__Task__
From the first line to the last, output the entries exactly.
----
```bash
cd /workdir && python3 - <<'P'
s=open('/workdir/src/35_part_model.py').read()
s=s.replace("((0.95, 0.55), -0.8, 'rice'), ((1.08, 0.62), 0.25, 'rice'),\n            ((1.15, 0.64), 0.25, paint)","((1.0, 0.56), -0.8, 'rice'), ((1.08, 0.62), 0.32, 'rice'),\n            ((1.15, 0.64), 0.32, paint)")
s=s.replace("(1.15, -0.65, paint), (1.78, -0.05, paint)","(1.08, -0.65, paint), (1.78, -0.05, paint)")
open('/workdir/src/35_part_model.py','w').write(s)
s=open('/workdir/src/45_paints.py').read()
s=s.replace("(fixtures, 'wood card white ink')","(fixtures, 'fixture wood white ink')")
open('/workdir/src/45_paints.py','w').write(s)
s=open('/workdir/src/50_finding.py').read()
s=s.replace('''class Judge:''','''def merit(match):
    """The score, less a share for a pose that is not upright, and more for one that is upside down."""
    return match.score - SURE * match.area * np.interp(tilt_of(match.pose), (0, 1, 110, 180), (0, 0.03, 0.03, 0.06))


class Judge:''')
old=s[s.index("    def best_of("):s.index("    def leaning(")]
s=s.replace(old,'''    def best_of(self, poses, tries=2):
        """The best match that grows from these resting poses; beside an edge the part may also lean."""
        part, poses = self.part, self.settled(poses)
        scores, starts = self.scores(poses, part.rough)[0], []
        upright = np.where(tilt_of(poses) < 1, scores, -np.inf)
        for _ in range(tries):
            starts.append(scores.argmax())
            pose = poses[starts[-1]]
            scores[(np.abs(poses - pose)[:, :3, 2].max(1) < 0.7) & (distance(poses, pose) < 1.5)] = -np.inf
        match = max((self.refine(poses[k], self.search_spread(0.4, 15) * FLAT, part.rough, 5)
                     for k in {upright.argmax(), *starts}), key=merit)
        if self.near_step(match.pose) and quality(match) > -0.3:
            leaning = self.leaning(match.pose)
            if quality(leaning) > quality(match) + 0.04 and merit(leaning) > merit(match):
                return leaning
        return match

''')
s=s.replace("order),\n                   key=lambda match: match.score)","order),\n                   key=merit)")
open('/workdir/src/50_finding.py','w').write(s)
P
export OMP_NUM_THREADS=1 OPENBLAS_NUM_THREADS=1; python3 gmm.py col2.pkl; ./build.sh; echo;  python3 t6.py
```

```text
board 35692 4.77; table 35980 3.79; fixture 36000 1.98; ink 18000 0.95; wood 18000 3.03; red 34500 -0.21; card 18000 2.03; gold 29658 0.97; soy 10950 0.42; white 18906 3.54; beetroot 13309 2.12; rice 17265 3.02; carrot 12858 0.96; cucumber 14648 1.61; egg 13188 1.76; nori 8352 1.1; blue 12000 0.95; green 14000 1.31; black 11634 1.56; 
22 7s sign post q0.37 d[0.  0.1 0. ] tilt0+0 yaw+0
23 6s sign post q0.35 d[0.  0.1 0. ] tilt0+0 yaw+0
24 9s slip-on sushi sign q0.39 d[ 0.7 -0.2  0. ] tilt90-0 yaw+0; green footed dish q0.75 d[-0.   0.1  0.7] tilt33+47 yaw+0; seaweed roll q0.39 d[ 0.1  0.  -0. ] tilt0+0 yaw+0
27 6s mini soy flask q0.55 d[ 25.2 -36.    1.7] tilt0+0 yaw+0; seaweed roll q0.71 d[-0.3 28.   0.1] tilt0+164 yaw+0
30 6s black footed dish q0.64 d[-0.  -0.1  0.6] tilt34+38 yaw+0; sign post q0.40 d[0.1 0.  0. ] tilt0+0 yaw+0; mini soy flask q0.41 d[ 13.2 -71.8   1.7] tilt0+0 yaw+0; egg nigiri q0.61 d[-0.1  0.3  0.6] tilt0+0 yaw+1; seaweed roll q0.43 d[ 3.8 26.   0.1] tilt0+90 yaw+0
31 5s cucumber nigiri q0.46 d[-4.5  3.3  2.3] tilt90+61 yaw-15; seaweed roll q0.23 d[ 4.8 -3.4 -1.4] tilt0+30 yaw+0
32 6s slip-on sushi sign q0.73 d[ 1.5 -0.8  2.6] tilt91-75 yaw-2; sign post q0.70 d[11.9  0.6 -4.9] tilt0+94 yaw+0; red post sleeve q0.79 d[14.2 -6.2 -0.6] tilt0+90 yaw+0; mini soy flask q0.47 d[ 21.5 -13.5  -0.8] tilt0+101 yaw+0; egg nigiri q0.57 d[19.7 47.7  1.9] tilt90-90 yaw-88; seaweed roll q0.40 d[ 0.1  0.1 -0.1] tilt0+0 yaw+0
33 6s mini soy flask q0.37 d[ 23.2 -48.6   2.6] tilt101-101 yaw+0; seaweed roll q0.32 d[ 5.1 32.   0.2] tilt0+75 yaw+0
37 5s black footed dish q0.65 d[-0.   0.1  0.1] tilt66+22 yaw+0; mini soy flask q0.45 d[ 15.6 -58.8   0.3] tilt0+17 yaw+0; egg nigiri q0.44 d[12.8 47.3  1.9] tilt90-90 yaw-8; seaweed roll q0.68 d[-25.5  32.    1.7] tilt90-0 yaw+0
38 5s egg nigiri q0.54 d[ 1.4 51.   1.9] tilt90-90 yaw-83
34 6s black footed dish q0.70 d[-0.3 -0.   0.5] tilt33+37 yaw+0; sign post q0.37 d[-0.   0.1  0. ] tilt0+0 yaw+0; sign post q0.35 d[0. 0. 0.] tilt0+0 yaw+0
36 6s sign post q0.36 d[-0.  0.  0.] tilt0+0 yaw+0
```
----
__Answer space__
```bash
cd /workdir && python3 - <<'P'
s=open('/workdir/src/35_part_model.py').read()
s=s.replace("((0.95, 0.55), -0.8, 'rice'), ((1.08, 0.62), 0.25, 'rice'),\n            ((1.15, 0.64), 0.25, paint)","((1.0, 0.56), -0.8, 'rice'), ((1.08, 0.62), 0.32, 'rice'),\n            ((1.15, 0.64), 0.32, paint)")
s=s.replace("(1.15, -0.65, paint), (1.78, -0.05, paint)","(1.08, -0.65, paint), (1.78, -0.05, paint)")
open('/workdir/src/35_part_model.py','w').write(s)
s=open('/workdir/src/45_paints.py').read()
s=s.replace("(fixtures, 'wood card white ink')","(fixtures, 'fixture wood white ink')")
open('/workdir/src/45_paints.py','w').write(s)
s=open('/workdir/src/50_finding.py').read()
s=s.replace('''class Judge:''','''def merit(match):
    """The score, less a share for a pose that is not upright, and more for one that is upside down."""
    return match.score - SURE * match.area * np.interp(tilt_of(match.pose), (0, 1, 110, 180), (0, 0.03, 0.03, 0.06))


class Judge:''')
old=s[s.index("    def best_of("):s.index("    def leaning(")]
s=s.replace(old,'''    def best_of(self, poses, tries=2):
        """The best match that grows from these resting poses; beside an edge the part may also lean."""
        part, poses = self.part, self.settled(poses)
        scores, starts = self.scores(poses, part.rough)[0], []
        upright = np.where(tilt_of(poses) < 1, scores, -np.inf)
        for _ in range(tries):
            starts.append(scores.argmax())
            pose = poses[starts[-1]]
            scores[(np.abs(poses - pose)[:, :3, 2].max(1) < 0.7) & (distance(poses, pose) < 1.5)] = -np.inf
        match = max((self.refine(poses[k], self.search_spread(0.4, 15) * FLAT, part.rough, 5)
                     for k in {upright.argmax(), *starts}), key=merit)
        if self.near_step(match.pose) and quality(match) > -0.3:
            leaning = self.leaning(match.pose)
            if quality(leaning) > quality(match) + 0.04 and merit(leaning) > merit(match):
                return leaning
        return match

''')
s=s.replace("order),\n                   key=lambda match: match.score)","order),\n                   key=merit)")
open('/workdir/src/50_finding.py','w').write(s)
P
export OMP_NUM_THREADS=1 OPENBLAS_NUM_THREADS=1; python3 gmm.py col2.pkl; ./build.sh; echo;  python3 t6.py
```

```text
board 35692 4.77; table 35980 3.79; fixture 36000 1.98; ink 18000 0.95; wood 18000 3.03; red 34500 -0.21; card 18000 2.03; gold 29658 0.97; soy 10950 0.42; white 18906 3.54; beetroot 13309 2.12; rice 17265 3.02; carrot 12858 0.96; cucumber 14648 1.61; egg 13188 1.76; nori 8352 1.1; blue 12000 0.95; green 14000 1.31; black 11634 1.56; 
22 7s sign post q0.37 d[0.  0.1 0. ] tilt0+0 yaw+0
23 6s sign post q0.35 d[0.  0.1 0. ] tilt0+0 yaw+0
24 9s slip-on sushi sign q0.39 d[ 0.7 -0.2  0. ] tilt90-0 yaw+0; green footed dish q0.75 d[-0.   0.1  0.7] tilt33+47 yaw+0; seaweed roll q0.39 d[ 0.1  0.  -0. ] tilt0+0 yaw+0
27 6s mini soy flask q0.55 d[ 25.2 -36.    1.7] tilt0+0 yaw+0; seaweed roll q0.71 d[-0.3 28.   0.1] tilt0+164 yaw+0
30 6s black footed dish q0.64 d[-0.  -0.1  0.6] tilt34+38 yaw+0; sign post q0.40 d[0.1 0.  0. ] tilt0+0 yaw+0; mini soy flask q0.41 d[ 13.2 -71.8   1.7] tilt0+0 yaw+0; egg nigiri q0.61 d[-0.1  0.3  0.6] tilt0+0 yaw+1; seaweed roll q0.43 d[ 3.8 26.   0.1] tilt0+90 yaw+0
31 5s cucumber nigiri q0.46 d[-4.5  3.3  2.3] tilt90+61 yaw-15; seaweed roll q0.23 d[ 4.8 -3.4 -1.4] tilt0+30 yaw+0
32 6s slip-on sushi sign q0.73 d[ 1.5 -0.8  2.6] tilt91-75 yaw-2; sign post q0.70 d[11.9  0.6 -4.9] tilt0+94 yaw+0; red post sleeve q0.79 d[14.2 -6.2 -0.6] tilt0+90 yaw+0; mini soy flask q0.47 d[ 21.5 -13.5  -0.8] tilt0+101 yaw+0; egg nigiri q0.57 d[19.7 47.7  1.9] tilt90-90 yaw-88; seaweed roll q0.40 d[ 0.1  0.1 -0.1] tilt0+0 yaw+0
33 6s mini soy flask q0.37 d[ 23.2 -48.6   2.6] tilt101-101 yaw+0; seaweed roll q0.32 d[ 5.1 32.   0.2] tilt0+75 yaw+0
37 5s black footed dish q0.65 d[-0.   0.1  0.1] tilt66+22 yaw+0; mini soy flask q0.45 d[ 15.6 -58.8   0.3] tilt0+17 yaw+0; egg nigiri q0.44 d[12.8 47.3  1.9] tilt90-90 yaw-8; seaweed roll q0.68 d[-25.5  32.    1.7] tilt90-0 yaw+0
38 5s egg nigiri q0.54 d[ 1.4 51.   1.9] tilt90-90 yaw-83
34 6s black footed dish q0.70 d[-0.3 -0.   0.5] tilt33+37 yaw+0; sign post q0.37 d[-0.   0.1  0. ] tilt0+0 yaw+0; sign post q0.35 d[0. 0. 0.] tilt0+0 yaw+0
36 6s sign post q0.36 d[-0.  0.  0.] tilt0+0 yaw+0
```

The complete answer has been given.